I have to admit to surprise at the speed of developments in storage. My guess is that cost-competitive solutions will be available well before we could (say) plan and build a nuclear reactor.
Solar and storage means “game over” for traditional utilitiesBy Giles Parkinson on 26 August 2013
Last Friday’s story about the predictions of Stanford University energy expert Tony Seba that
solar would displace fossil fuels by 2030 – and how electric vehicles would do the same to liquid fuels – certainly generated a lot of readership, and a big response.
Some questioned whether we should be taking the opinion of just one academic at his word. So we’ve followed up with some quotes from two of the most senior energy chiefs in the US, the world’s biggest electricity market. And the predictions are just as striking.
Jon Wellinghoff, the chairman of the Federal Energy Regulatory Commission (FERC), which regulates utilities in the US, said
in an interview last week that solar will “overtake everything”, and said that once storage is brought in to the equation it is pretty much “game over” for traditional forms of generation.
“Solar is growing so fast it is going to overtake everything,” he told Greentech Media on the sidelines of the National Clean Energy Summit in Las Vegas.
He noted that in the next 2.5 years, the US will double its entire cumulative capacity of distributed solar built up over the previous four decades, and the installation cost of solar would continue to plunge from its current level of $4-$5 a watt, to $2 a watt and $1 a watt.
“At
its present growth rate, solar will overtake wind in about ten years. It is going to be the dominant player. Everybody’s roof is out there,” he said. “Once it is more cost-effective to build
solar with storage than to build a combustion turbine or wind for power at night, that is ‘game over.’ At that point, it will be all about consumer-driven markets.”
That is an extraordinary comment by the head of the US energy regulator, and not one you will hear in Australia, even though the level of penetration of rooftop solar is much higher, the installed cost of solar much lower (Australia has fewer “soft” costs and is already at around $A2/watt), and the retail price of solar is much higher.
But Welinghoff’s comments fit in with what the heads of his country’s biggest
independent generation and utility companies have said about the potential of solar to change the game. That is just starting to dawn in Australia, where the
market operator and
utilities admit an increasing impact from solar, and
state energy ministers are admitting that they are struggling to cope.
In separate remarks to the conference, Wellinghof said that it was clear that electricity markets were undergoing dramatic and profound change.
“Our markets were made up for a very centralised system, very large plants and plants that were distant from loads. We’re moving to a much more distributed system that also has consumers participating as resources with their load. FERC’s primary role is to ensure that all those resources and can get a fair opportunity to participate and get compensated.
“”We’re not picking winners and losers,” he said. “We’re letting the market make those choices but those choices have to be made in a fair and open market. We have to help consumers through that transition; it’s going to be bumpy because we have a traditional utility model that is trying to fit with this new transition and it has implications for rate designs, costs and business models.”

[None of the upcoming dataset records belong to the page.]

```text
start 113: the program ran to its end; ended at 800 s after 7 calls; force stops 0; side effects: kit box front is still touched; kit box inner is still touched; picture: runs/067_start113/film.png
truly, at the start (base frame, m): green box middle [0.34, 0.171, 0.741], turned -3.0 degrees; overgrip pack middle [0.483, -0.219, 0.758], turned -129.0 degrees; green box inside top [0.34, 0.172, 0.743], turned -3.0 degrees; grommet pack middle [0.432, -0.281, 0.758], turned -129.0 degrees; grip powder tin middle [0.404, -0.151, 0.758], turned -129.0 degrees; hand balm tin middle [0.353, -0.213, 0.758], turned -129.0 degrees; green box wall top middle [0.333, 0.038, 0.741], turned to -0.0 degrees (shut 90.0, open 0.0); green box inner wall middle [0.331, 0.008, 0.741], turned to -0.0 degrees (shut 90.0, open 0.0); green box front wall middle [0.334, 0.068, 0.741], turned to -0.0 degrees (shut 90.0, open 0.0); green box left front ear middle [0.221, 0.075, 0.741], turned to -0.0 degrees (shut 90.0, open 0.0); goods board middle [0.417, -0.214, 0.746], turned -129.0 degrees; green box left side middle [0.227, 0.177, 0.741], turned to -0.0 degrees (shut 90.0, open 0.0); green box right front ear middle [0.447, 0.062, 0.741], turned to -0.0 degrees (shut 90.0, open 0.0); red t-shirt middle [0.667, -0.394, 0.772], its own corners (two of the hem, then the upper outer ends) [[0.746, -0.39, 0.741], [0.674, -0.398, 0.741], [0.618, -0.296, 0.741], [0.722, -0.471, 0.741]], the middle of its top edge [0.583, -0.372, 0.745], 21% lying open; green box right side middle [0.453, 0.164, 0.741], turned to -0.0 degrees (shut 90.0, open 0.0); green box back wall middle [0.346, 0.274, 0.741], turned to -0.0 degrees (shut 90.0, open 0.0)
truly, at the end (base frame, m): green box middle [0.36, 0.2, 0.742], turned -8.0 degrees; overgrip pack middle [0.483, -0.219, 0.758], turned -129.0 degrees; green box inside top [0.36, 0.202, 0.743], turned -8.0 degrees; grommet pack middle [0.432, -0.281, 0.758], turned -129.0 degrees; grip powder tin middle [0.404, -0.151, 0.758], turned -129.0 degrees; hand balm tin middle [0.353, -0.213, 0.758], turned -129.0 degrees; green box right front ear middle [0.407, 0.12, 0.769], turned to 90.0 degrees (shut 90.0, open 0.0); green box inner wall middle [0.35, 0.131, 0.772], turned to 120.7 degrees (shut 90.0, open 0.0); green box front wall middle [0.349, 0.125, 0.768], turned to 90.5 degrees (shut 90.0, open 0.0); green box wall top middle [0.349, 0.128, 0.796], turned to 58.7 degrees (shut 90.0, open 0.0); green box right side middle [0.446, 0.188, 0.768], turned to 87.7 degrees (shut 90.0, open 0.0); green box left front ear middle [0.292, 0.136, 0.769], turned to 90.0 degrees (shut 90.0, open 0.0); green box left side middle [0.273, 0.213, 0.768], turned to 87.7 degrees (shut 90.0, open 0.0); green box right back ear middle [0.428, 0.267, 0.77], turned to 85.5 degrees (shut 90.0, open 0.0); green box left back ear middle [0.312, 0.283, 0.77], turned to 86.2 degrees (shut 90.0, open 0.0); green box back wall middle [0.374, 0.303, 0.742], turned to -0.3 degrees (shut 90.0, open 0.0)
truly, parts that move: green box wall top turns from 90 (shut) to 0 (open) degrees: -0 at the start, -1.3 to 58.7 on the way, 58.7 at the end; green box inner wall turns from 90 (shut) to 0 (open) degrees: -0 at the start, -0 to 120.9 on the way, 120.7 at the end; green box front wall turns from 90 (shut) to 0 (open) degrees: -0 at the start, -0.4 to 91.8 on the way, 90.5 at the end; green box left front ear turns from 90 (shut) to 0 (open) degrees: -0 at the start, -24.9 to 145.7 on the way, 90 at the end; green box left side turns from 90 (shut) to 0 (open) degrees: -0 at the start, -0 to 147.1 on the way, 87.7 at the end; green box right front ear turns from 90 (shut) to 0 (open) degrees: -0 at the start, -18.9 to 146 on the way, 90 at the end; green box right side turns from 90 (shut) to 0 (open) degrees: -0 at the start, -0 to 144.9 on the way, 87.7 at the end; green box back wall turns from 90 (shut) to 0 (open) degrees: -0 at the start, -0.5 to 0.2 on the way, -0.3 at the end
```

Greentech Media reports that Wellinghoff was a consumer advocate early in his career and has not changed sides. “Even though the FERC oversees wholesale markets, utilities, and other jurisdictional entities at the wholesale level, the consumer needs to be our major concern,” he said.
He said that rate structures need to be formulated in ways that “fully recognize the costs and benefits of distributed resources.” That may mean higher fixed costs than a variable energy rate, he said, but it was also important to note that there is value in distributed solar that can be captured and realized by the distribution utility that is not being paid to PV system owners “because they have not been analyzed, quantified, and monetized.”